The indenture provides that the following are events of default relating to the junior subordinated debt securities:


failure to pay required interest on any debt security of such series for 30 days;



failure to pay principal or premium, if any, on any debt security of such series when due;



failure to make any required scheduled installment payment for 30 days on debt securities of such series;



failure to perform for 90 days after notice any other covenant in the relevant indenture other than a covenant included in the relevant indenture solely for the benefit of a series of debt securities other than such series;



certain events of bankruptcy or insolvency, whether voluntary or not; and



certain dissolutions of the related trust.
If any indenture event of default shall occur and be continuing, the property trustee, as the holder of the junior subordinated debt securities, will have the right to declare the principal of and the interest on the junior subordinated debt securities and any other amounts payable under the indenture to be immediately due and payable. An indenture event of default also constitutes a trust enforcement event. The holders of preferred securities in limited circumstances have the right to direct the property trustee to exercise its rights as the holder of the junior subordinated debt securities. See "Description of the Preferred Securities—Trust Enforcement Events" and "—Voting Rights."

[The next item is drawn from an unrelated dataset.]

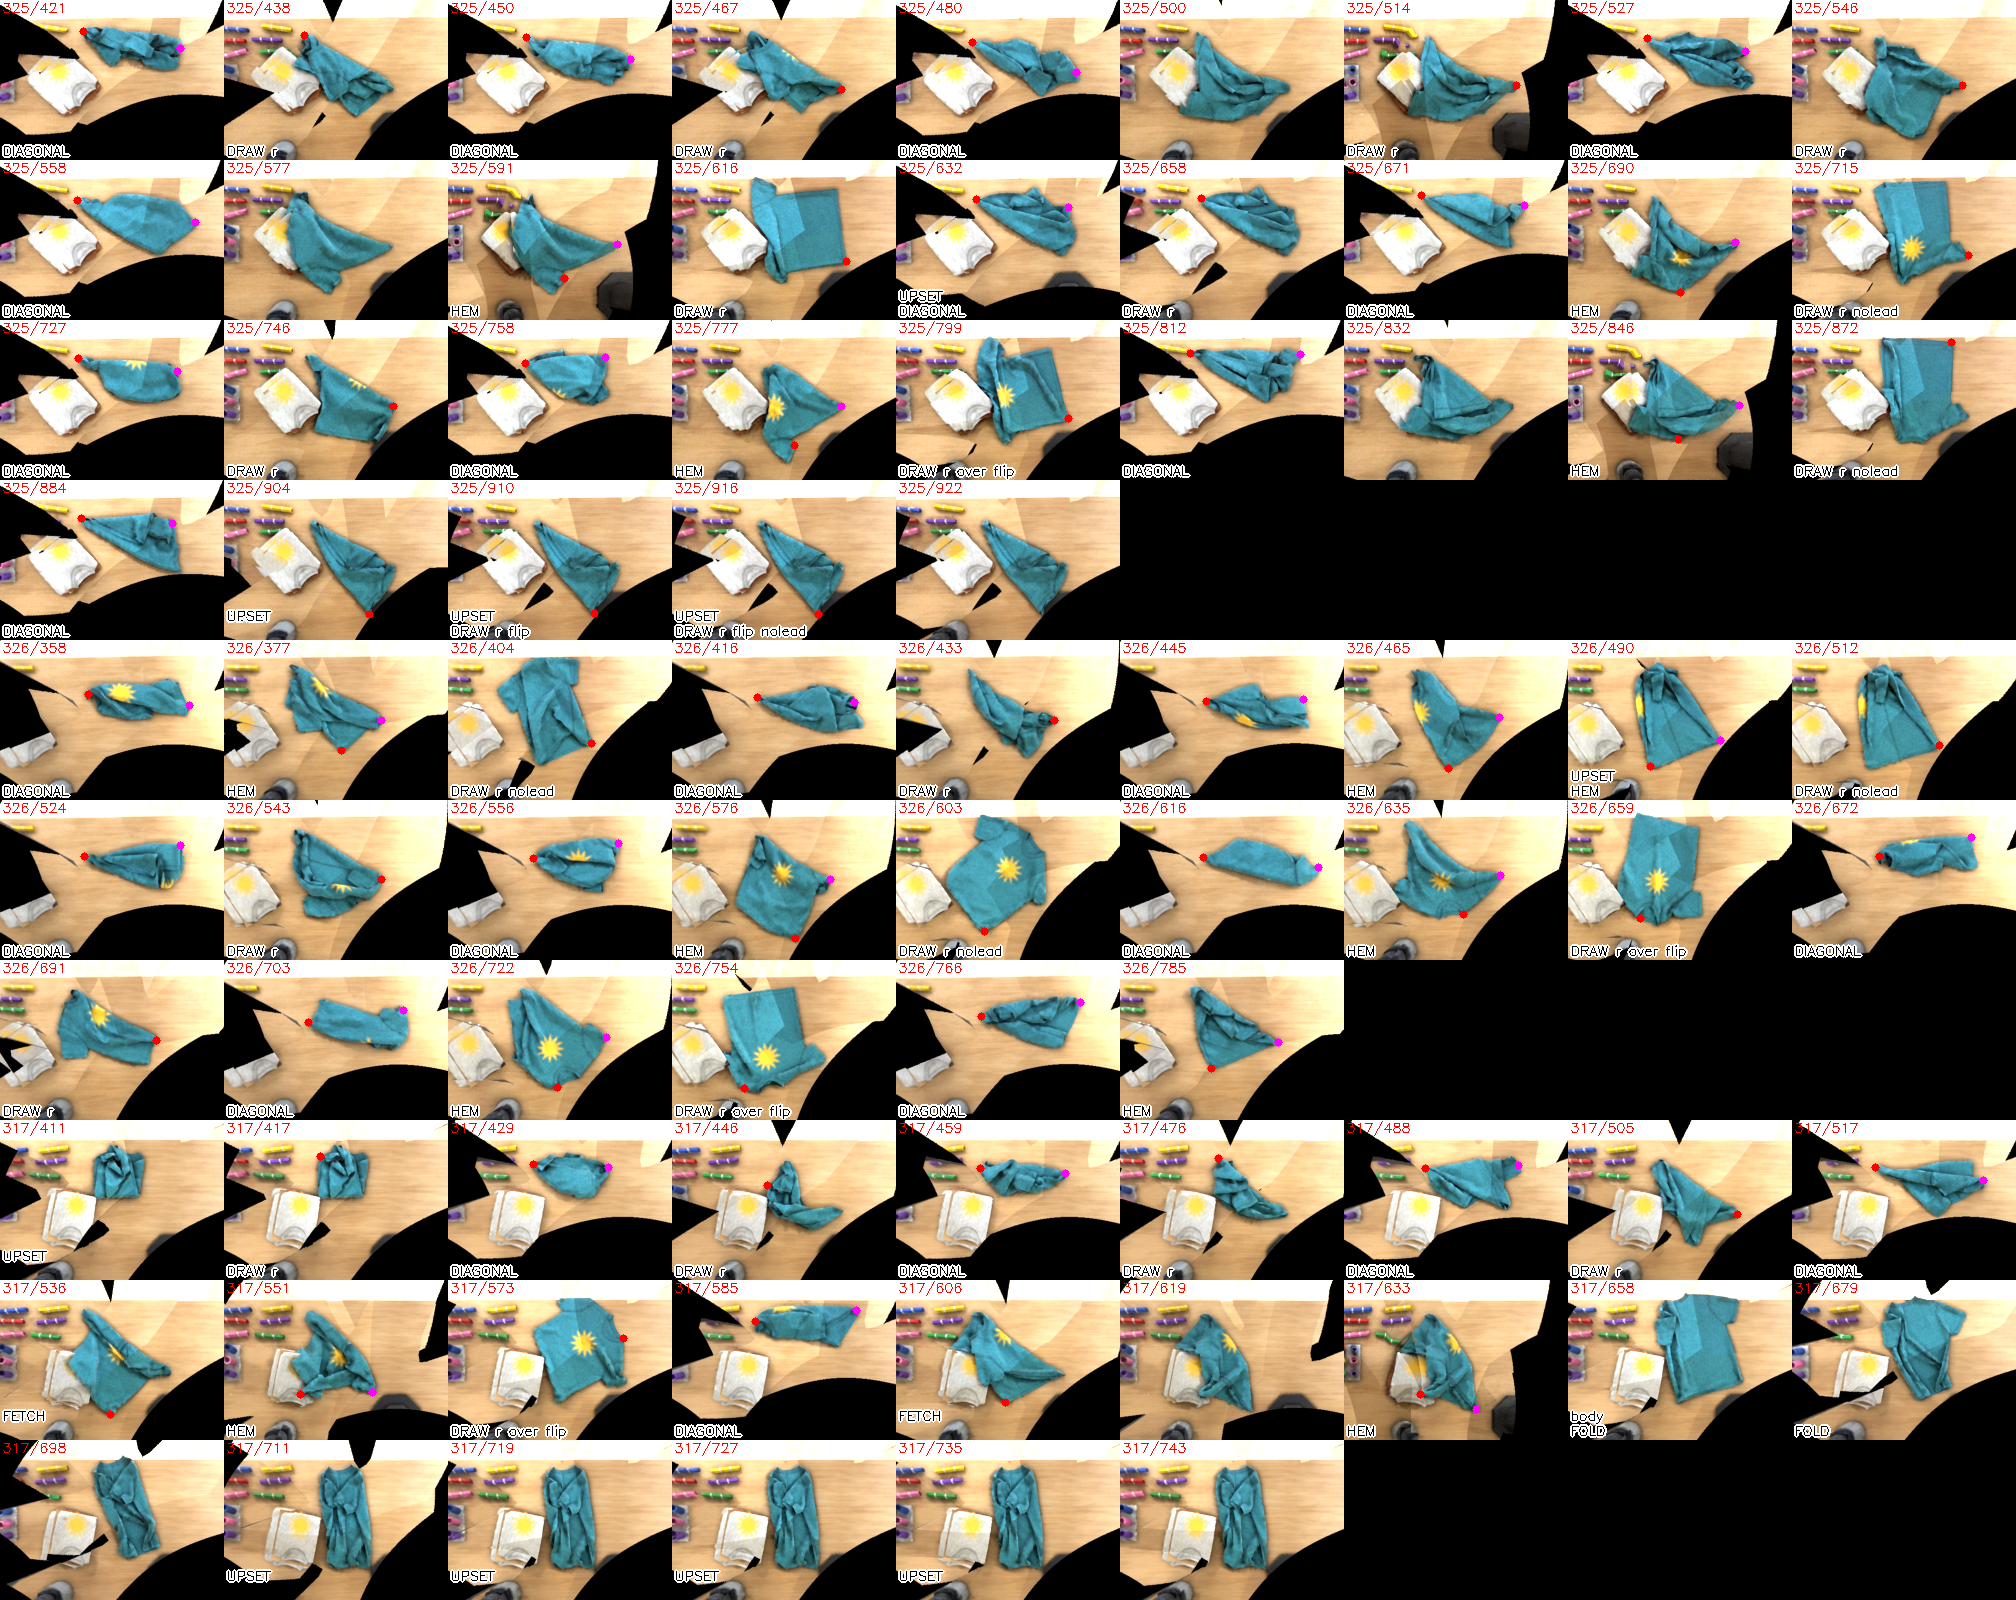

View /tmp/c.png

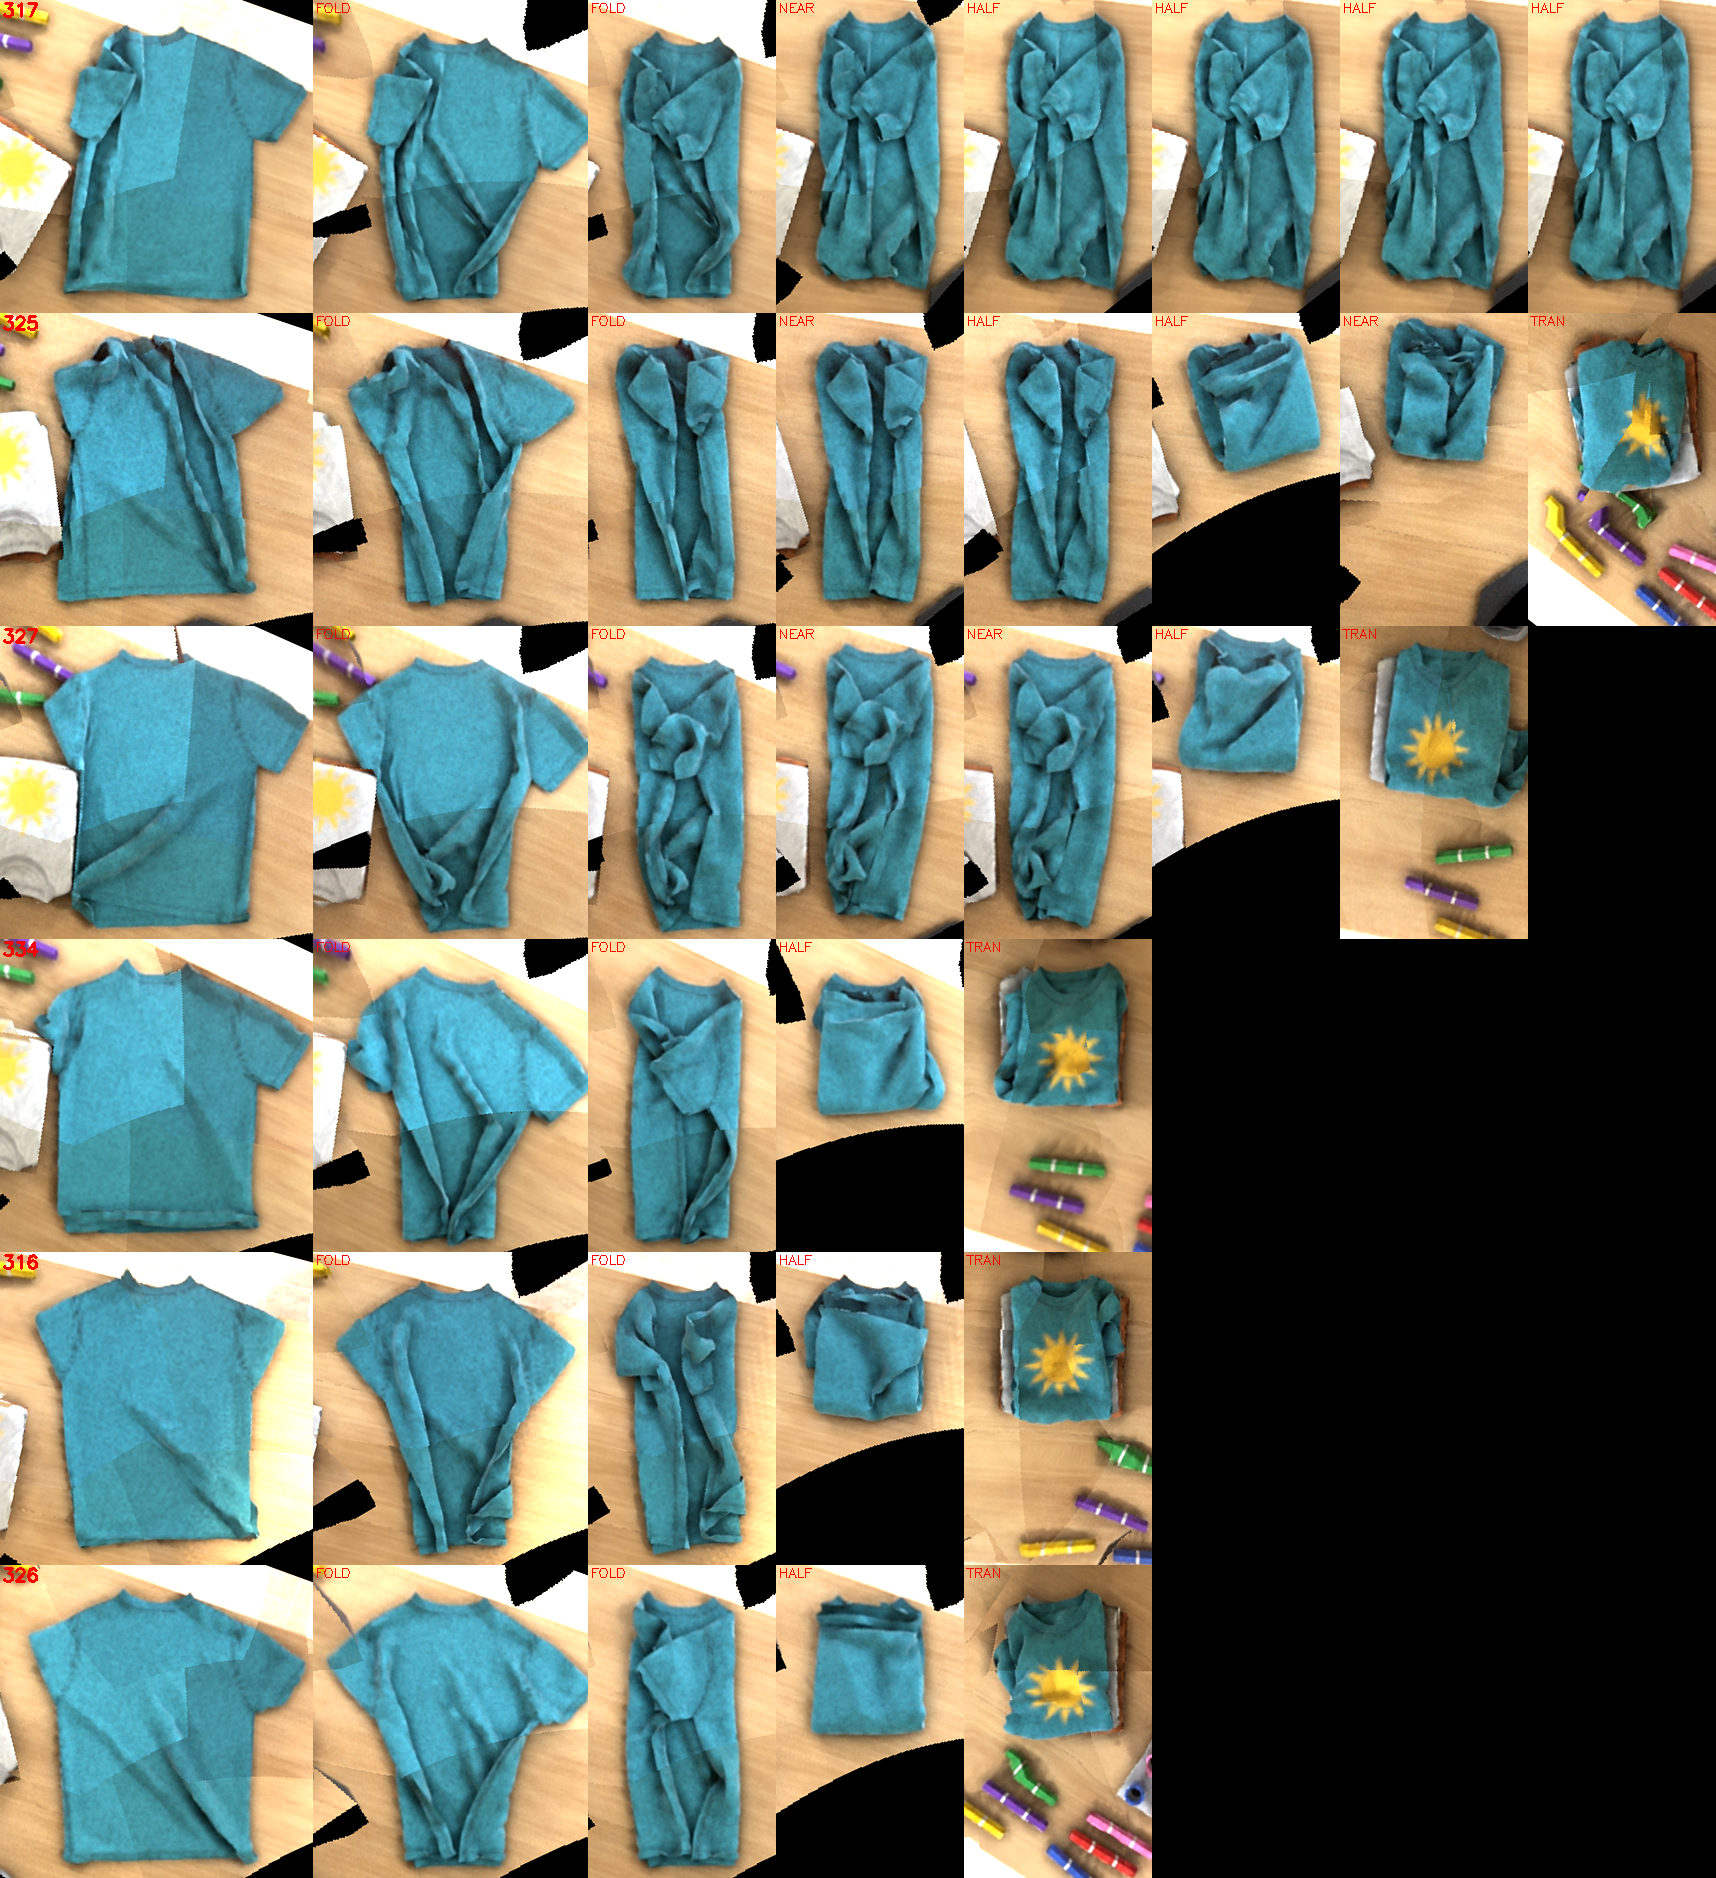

Despite the foregoing, if a trust enforcement event has occurred and is continuing and such event is attributable to the failure of Lehman Brothers Holdings to pay interest or principal on the junior subordinated debt securities when such interest or principal is payable, Lehman Brothers Holdings acknowledges that, in such event, a holder of preferred securities may sue for payment. Lehman Brothers Holdings may not amend the indenture to remove this right to bring a direct action without the prior written consent of all of the holders of preferred securities."